Más estrategia y menos táctica FRANCISCO PÉREZ
La inversión pública en infraestructuras hace tiempo que dejó de contemplarse como un instrumento para regular la demanda y el ciclo económico, pasando a ser considerada una pieza clave de las políticas de oferta que debe contribuir a promover el crecimiento a medio y largo plazo. Con las infraestructuras se acumula capital público, gracias al cual se amplían y modifican las condiciones en las que se ofrecen múltiples servicios de transporte, de suministro de agua, energía o comunicaciones, de educación o sanidad... Como sucede con la inversión privada, sin una adecuada dotación de capital, ni la economía ni los servicios públicos pueden funcionar con las características que hoy se requieren en los países desarrollados.Durante las últimas dos décadas, España ha realizado un notable esfuerzo por mejorar su dotación de infraestructuras, pero en algunas de ellas todavía no ha alcanzado los niveles adecuados para un país avanzado. Si las infraestructuras han de ser una palanca del crecimiento, es necesario que el esfuerzo inversor prosiga y, sobre todo, que sea productivo. Sólo así la convergencia en las dotaciones de infraestructuras contribuirá a la convergencia en renta real.
El primer obstáculo que dificulta el pleno aprovechamiento de las inversiones realizadas es la irregularidad del ritmo inversor: la gestión pública de asuntos que afectan al largo plazo depende todavía en España del ciclo político y no es capaz de contribuir a estabilizar el ciclo económico. Al contrario, más bien lo acentúa, utilizando la inversión como variable de ajuste del presupuesto. Este comportamiento tiene inconvenientes para el sector de la construcción, que ve sometido el volumen de contratación a un régimen de ducha escocesa; pero, sobre todo, produce efectos nocivos sobre la programación y la coherencia de las prioridades y, en consecuencia, sobre la ejecución ordenada de los proyectos más necesarios.
En un país que crece regularmente, como España, los estrangulamientos que se observan periódicamente en determinados servicios de infraestructuras son el claro reflejo de una inadecuada previsión o de incapacidad de gestión. De ambas cosas son responsables los Gobiernos, por más que sea ciertamente complicado anticipar la evolución de las necesidades de los distintos servicios en horizontes temporales muy largos.
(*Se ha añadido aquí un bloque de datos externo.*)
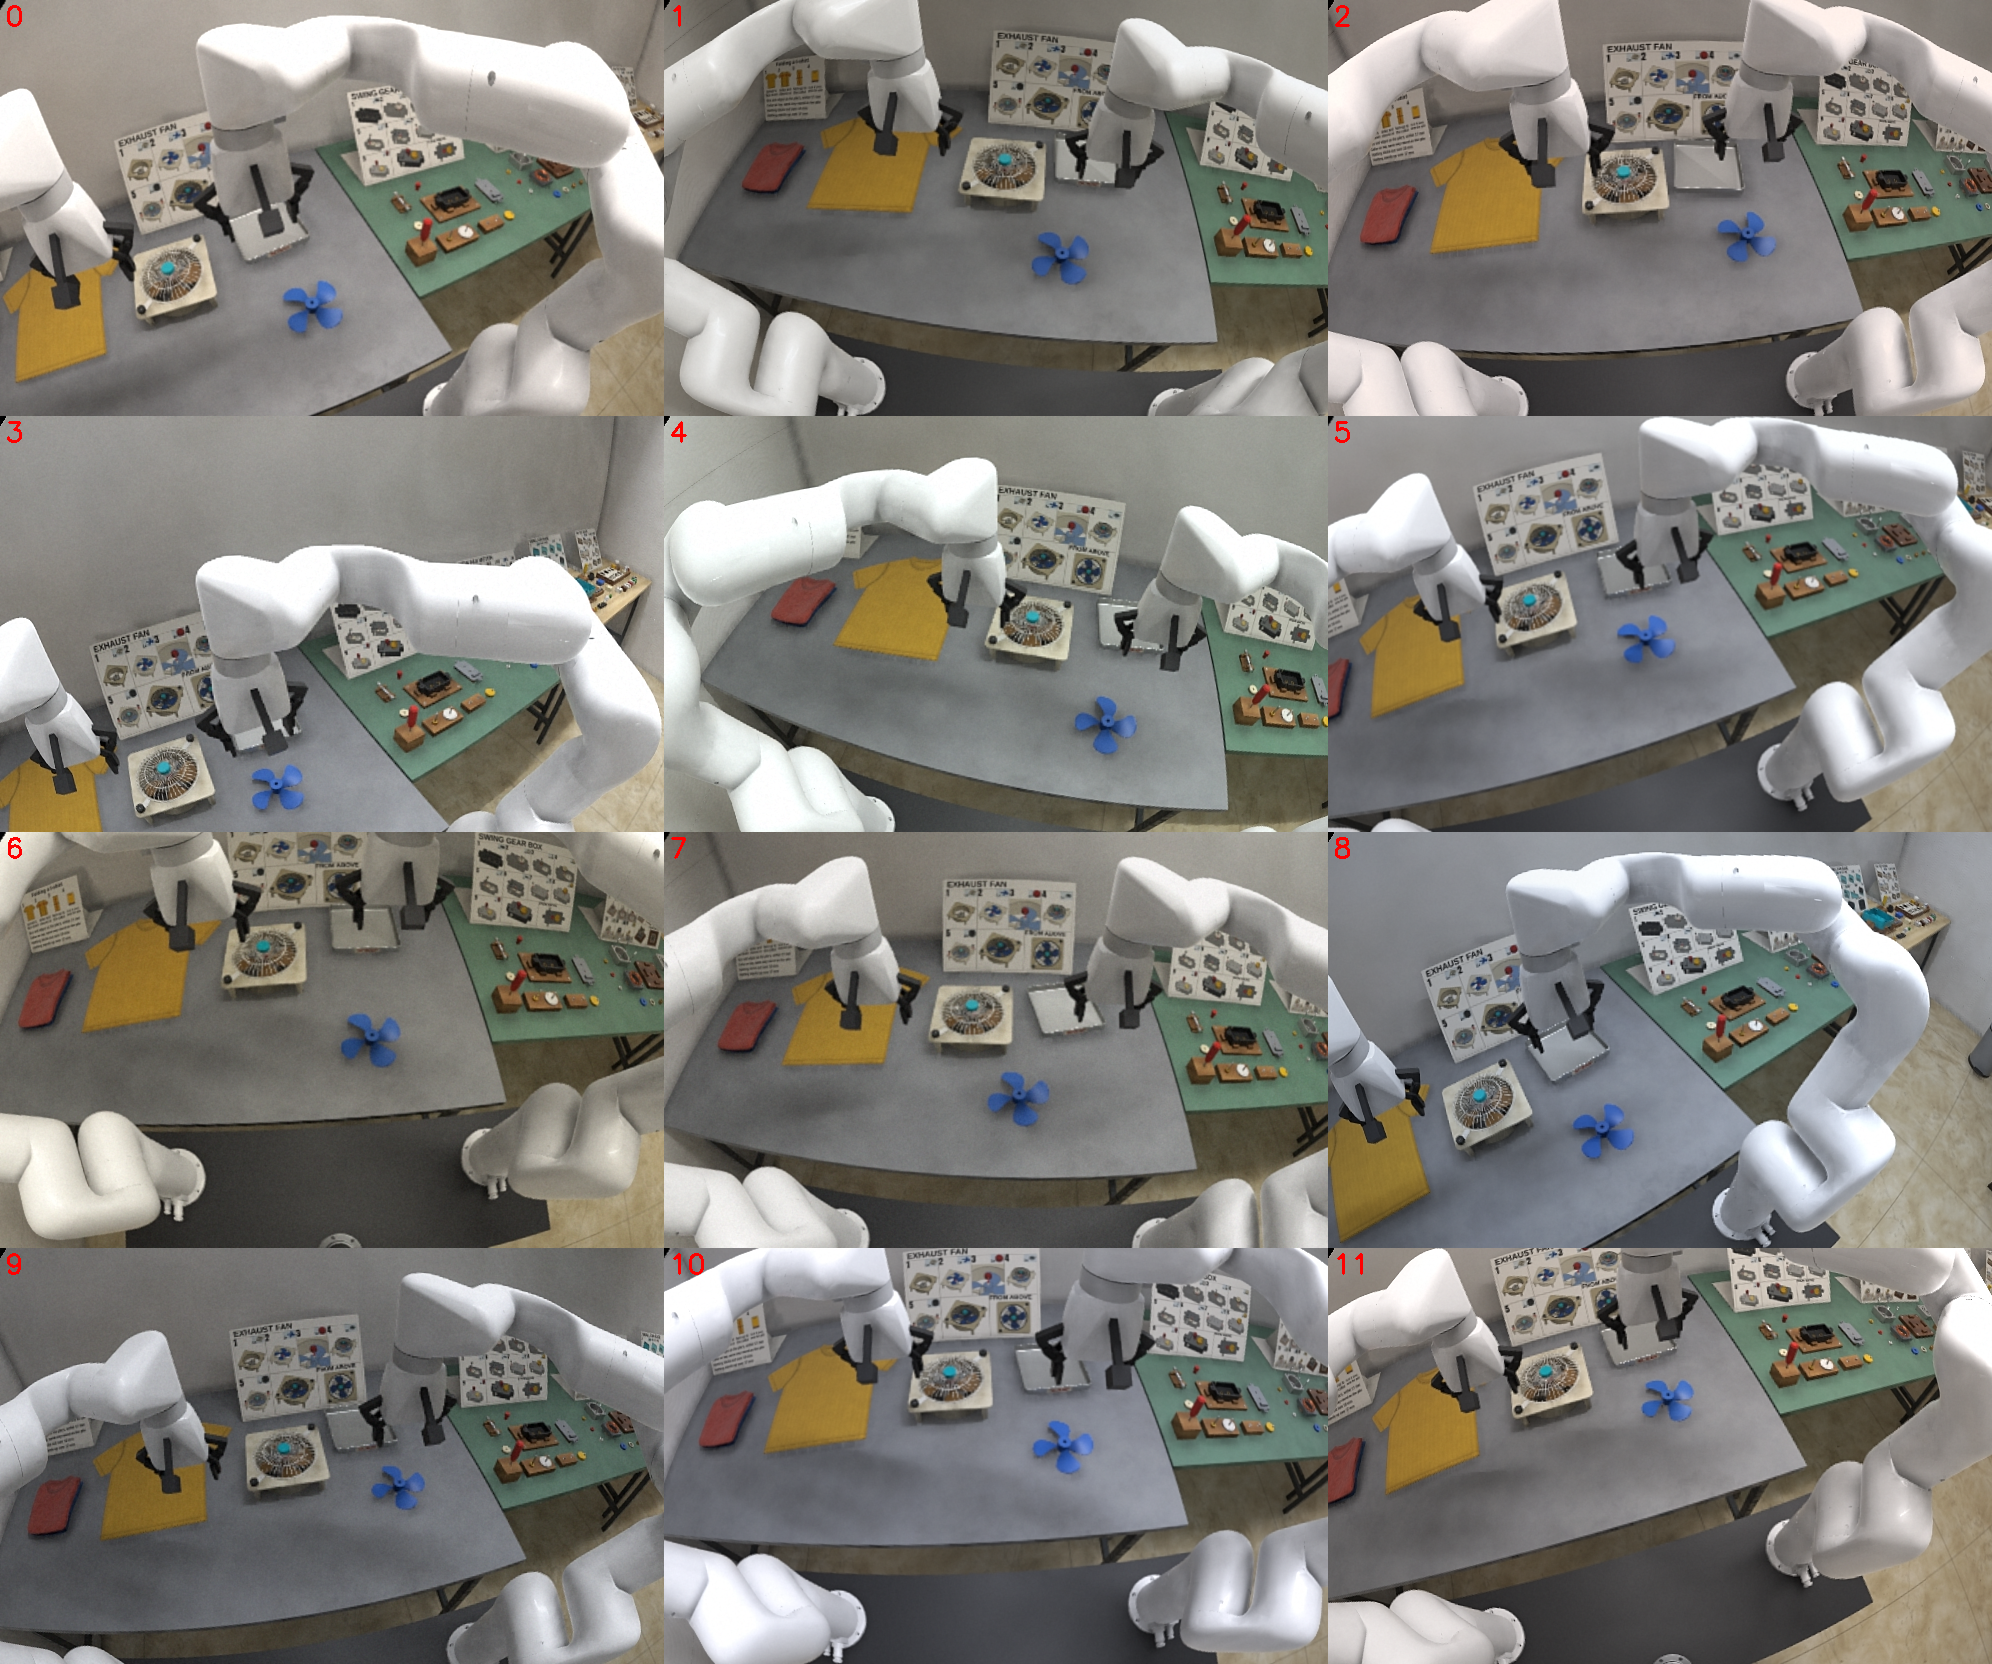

Los cuellos de botella, que en los ochenta fueron visibles en las carreteras y en los noventa detectamos en los aeropuertos o el ferrocarril, son manifestaciones concretas de estas deficiencias. También es responsabilidad de las políticas que las demandas rápidamente crecientes de los nuevos servicios de telemática y telecomunicaciones sufran estrangulamientos derivados de unas infraestructuras insuficientes o de una regulación perniciosa para el acceso fácil, rápido y barato de toda la población a esas tecnologías en cuyo dominio nos jugamos el porvenir.
La pregunta que ha de plantearse de cara al futuro es cómo puede garantizar el Gobierno de un país desarrollado un ritmo de crecimiento de los servicios de infraestructuras, adecuado a una demanda fuerte y cambiante de los mismos. El aumento del nivel de renta y el progreso técnico producen saltos y desplazamientos de nuestras demandas de servicios públicos, lo que exige respuestas flexibles que encajan mal con una oferta encorsetada por la rigidez presupuestaria y la presión -a veces paralizante- de la táctica política del momento. Por eso, en periodo electoral, es oportuno llamar la atención sobre la importancia de que los aspirantes a gobernar se manifiesten sobre el qué y el cómo de su estrategia de infraestructuras. Para que resulten creíbles los compromisos con los objetivos de convergencia real con el resto del mundo desarrollado habrán de decir si consideran necesario, o no, promover cambios profundos en este ámbito de la gestión pública, crucial para el crecimiento.
Francisco Pérez es catedrático de la Universidad de Valencia y director de Investigación del Instituto Valenciano de Investigaciones Económicas (IVIE).